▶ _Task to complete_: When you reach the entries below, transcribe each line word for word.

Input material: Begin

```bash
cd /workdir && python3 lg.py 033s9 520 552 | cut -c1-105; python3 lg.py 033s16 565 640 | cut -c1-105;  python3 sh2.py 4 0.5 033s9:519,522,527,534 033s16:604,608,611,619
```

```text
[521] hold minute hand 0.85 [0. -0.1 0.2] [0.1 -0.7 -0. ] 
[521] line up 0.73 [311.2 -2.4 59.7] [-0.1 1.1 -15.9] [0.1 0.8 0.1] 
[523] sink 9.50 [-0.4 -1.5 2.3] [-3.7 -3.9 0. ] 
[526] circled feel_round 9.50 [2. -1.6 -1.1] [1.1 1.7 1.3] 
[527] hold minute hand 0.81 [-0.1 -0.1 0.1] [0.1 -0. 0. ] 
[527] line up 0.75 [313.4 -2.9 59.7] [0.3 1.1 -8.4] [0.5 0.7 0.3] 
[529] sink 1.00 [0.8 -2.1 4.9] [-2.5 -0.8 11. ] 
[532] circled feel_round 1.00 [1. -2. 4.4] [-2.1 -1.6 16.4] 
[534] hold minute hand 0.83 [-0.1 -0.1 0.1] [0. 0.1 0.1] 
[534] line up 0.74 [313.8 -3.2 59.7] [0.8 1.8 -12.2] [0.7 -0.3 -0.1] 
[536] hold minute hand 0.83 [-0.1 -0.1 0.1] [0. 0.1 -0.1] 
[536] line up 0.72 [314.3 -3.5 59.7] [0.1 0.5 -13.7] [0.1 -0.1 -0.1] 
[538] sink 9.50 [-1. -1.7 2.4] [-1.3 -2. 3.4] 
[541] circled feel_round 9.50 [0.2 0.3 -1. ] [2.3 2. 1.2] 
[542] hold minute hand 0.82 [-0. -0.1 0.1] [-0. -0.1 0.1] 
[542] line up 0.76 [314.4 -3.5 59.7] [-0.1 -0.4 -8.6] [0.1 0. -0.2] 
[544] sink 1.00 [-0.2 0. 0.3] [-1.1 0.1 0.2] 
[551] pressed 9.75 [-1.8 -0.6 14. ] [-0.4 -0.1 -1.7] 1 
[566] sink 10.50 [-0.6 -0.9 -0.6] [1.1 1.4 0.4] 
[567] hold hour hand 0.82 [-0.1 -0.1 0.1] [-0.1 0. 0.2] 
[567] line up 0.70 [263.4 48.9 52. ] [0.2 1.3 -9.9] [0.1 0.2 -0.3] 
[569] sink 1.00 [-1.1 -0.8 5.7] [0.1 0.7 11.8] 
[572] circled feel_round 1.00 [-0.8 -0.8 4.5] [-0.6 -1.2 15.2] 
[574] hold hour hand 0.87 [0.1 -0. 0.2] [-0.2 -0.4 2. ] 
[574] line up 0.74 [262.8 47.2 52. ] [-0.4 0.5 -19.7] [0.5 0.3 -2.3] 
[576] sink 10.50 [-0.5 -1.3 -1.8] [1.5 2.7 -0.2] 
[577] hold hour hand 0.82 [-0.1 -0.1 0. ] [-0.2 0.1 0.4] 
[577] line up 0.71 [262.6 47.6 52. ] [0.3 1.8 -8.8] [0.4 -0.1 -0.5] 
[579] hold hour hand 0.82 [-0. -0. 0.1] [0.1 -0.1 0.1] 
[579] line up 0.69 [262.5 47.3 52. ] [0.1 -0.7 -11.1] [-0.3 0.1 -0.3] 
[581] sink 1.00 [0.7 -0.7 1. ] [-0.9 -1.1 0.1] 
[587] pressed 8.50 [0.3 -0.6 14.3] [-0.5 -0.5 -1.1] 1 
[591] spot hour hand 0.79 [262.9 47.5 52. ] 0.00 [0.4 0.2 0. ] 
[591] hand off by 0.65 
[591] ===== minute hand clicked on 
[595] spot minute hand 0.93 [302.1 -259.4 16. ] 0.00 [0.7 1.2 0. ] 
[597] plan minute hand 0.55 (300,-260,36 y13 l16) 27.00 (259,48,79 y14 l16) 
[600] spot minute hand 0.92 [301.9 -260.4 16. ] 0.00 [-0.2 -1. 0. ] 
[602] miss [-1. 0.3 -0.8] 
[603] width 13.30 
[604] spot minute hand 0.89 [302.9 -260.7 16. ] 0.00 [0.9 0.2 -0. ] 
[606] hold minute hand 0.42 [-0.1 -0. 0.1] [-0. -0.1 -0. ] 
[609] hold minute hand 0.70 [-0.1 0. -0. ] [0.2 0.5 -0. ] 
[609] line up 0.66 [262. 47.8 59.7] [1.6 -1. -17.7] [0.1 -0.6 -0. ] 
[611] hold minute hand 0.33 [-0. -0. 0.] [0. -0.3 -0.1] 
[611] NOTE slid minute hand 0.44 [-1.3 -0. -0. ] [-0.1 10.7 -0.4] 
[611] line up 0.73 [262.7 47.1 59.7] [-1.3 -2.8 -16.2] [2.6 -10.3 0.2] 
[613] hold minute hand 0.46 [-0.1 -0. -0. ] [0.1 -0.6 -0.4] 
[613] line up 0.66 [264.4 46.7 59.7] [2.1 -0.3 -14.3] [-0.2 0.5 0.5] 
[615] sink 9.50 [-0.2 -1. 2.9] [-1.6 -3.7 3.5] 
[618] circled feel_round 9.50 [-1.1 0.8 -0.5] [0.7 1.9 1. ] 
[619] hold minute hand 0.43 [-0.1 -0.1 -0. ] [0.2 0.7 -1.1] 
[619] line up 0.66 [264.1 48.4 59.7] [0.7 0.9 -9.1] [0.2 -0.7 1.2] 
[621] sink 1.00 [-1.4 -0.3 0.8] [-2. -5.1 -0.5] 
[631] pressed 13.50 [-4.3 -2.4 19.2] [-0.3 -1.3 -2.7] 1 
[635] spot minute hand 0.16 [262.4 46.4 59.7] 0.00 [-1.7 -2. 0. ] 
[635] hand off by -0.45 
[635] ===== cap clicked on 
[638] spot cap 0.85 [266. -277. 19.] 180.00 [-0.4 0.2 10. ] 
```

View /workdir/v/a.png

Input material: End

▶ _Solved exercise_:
```bash
cd /workdir && python3 lg.py 033s9 520 552 | cut -c1-105; python3 lg.py 033s16 565 640 | cut -c1-105;  python3 sh2.py 4 0.5 033s9:519,522,527,534 033s16:604,608,611,619
```

```text
[521] hold minute hand 0.85 [0. -0.1 0.2] [0.1 -0.7 -0. ] 
[521] line up 0.73 [311.2 -2.4 59.7] [-0.1 1.1 -15.9] [0.1 0.8 0.1] 
[523] sink 9.50 [-0.4 -1.5 2.3] [-3.7 -3.9 0. ] 
[526] circled feel_round 9.50 [2. -1.6 -1.1] [1.1 1.7 1.3] 
[527] hold minute hand 0.81 [-0.1 -0.1 0.1] [0.1 -0. 0. ] 
[527] line up 0.75 [313.4 -2.9 59.7] [0.3 1.1 -8.4] [0.5 0.7 0.3] 
[529] sink 1.00 [0.8 -2.1 4.9] [-2.5 -0.8 11. ] 
[532] circled feel_round 1.00 [1. -2. 4.4] [-2.1 -1.6 16.4] 
[534] hold minute hand 0.83 [-0.1 -0.1 0.1] [0. 0.1 0.1] 
[534] line up 0.74 [313.8 -3.2 59.7] [0.8 1.8 -12.2] [0.7 -0.3 -0.1] 
[536] hold minute hand 0.83 [-0.1 -0.1 0.1] [0. 0.1 -0.1] 
[536] line up 0.72 [314.3 -3.5 59.7] [0.1 0.5 -13.7] [0.1 -0.1 -0.1] 
[538] sink 9.50 [-1. -1.7 2.4] [-1.3 -2. 3.4] 
[541] circled feel_round 9.50 [0.2 0.3 -1. ] [2.3 2. 1.2] 
[542] hold minute hand 0.82 [-0. -0.1 0.1] [-0. -0.1 0.1] 
[542] line up 0.76 [314.4 -3.5 59.7] [-0.1 -0.4 -8.6] [0.1 0. -0.2] 
[544] sink 1.00 [-0.2 0. 0.3] [-1.1 0.1 0.2] 
[551] pressed 9.75 [-1.8 -0.6 14. ] [-0.4 -0.1 -1.7] 1 
[566] sink 10.50 [-0.6 -0.9 -0.6] [1.1 1.4 0.4] 
[567] hold hour hand 0.82 [-0.1 -0.1 0.1] [-0.1 0. 0.2] 
[567] line up 0.70 [263.4 48.9 52. ] [0.2 1.3 -9.9] [0.1 0.2 -0.3] 
[569] sink 1.00 [-1.1 -0.8 5.7] [0.1 0.7 11.8] 
[572] circled feel_round 1.00 [-0.8 -0.8 4.5] [-0.6 -1.2 15.2] 
[574] hold hour hand 0.87 [0.1 -0. 0.2] [-0.2 -0.4 2. ] 
[574] line up 0.74 [262.8 47.2 52. ] [-0.4 0.5 -19.7] [0.5 0.3 -2.3] 
[576] sink 10.50 [-0.5 -1.3 -1.8] [1.5 2.7 -0.2] 
[577] hold hour hand 0.82 [-0.1 -0.1 0. ] [-0.2 0.1 0.4] 
[577] line up 0.71 [262.6 47.6 52. ] [0.3 1.8 -8.8] [0.4 -0.1 -0.5] 
[579] hold hour hand 0.82 [-0. -0. 0.1] [0.1 -0.1 0.1] 
[579] line up 0.69 [262.5 47.3 52. ] [0.1 -0.7 -11.1] [-0.3 0.1 -0.3] 
[581] sink 1.00 [0.7 -0.7 1. ] [-0.9 -1.1 0.1] 
[587] pressed 8.50 [0.3 -0.6 14.3] [-0.5 -0.5 -1.1] 1 
[591] spot hour hand 0.79 [262.9 47.5 52. ] 0.00 [0.4 0.2 0. ] 
[591] hand off by 0.65 
[591] ===== minute hand clicked on 
[595] spot minute hand 0.93 [302.1 -259.4 16. ] 0.00 [0.7 1.2 0. ] 
[597] plan minute hand 0.55 (300,-260,36 y13 l16) 27.00 (259,48,79 y14 l16) 
[600] spot minute hand 0.92 [301.9 -260.4 16. ] 0.00 [-0.2 -1. 0. ] 
[602] miss [-1. 0.3 -0.8] 
[603] width 13.30 
[604] spot minute hand 0.89 [302.9 -260.7 16. ] 0.00 [0.9 0.2 -0. ] 
[606] hold minute hand 0.42 [-0.1 -0. 0.1] [-0. -0.1 -0. ] 
[609] hold minute hand 0.70 [-0.1 0. -0. ] [0.2 0.5 -0. ] 
[609] line up 0.66 [262. 47.8 59.7] [1.6 -1. -17.7] [0.1 -0.6 -0. ] 
[611] hold minute hand 0.33 [-0. -0. 0.] [0. -0.3 -0.1] 
[611] NOTE slid minute hand 0.44 [-1.3 -0. -0. ] [-0.1 10.7 -0.4] 
[611] line up 0.73 [262.7 47.1 59.7] [-1.3 -2.8 -16.2] [2.6 -10.3 0.2] 
[613] hold minute hand 0.46 [-0.1 -0. -0. ] [0.1 -0.6 -0.4] 
[613] line up 0.66 [264.4 46.7 59.7] [2.1 -0.3 -14.3] [-0.2 0.5 0.5] 
[615] sink 9.50 [-0.2 -1. 2.9] [-1.6 -3.7 3.5] 
[618] circled feel_round 9.50 [-1.1 0.8 -0.5] [0.7 1.9 1. ] 
[619] hold minute hand 0.43 [-0.1 -0.1 -0. ] [0.2 0.7 -1.1] 
[619] line up 0.66 [264.1 48.4 59.7] [0.7 0.9 -9.1] [0.2 -0.7 1.2] 
[621] sink 1.00 [-1.4 -0.3 0.8] [-2. -5.1 -0.5] 
[631] pressed 13.50 [-4.3 -2.4 19.2] [-0.3 -1.3 -2.7] 1 
[635] spot minute hand 0.16 [262.4 46.4 59.7] 0.00 [-1.7 -2. 0. ] 
[635] hand off by -0.45 
[635] ===== cap clicked on 
[638] spot cap 0.85 [266. -277. 19.] 180.00 [-0.4 0.2 10. ] 
```

View /workdir/v/a.png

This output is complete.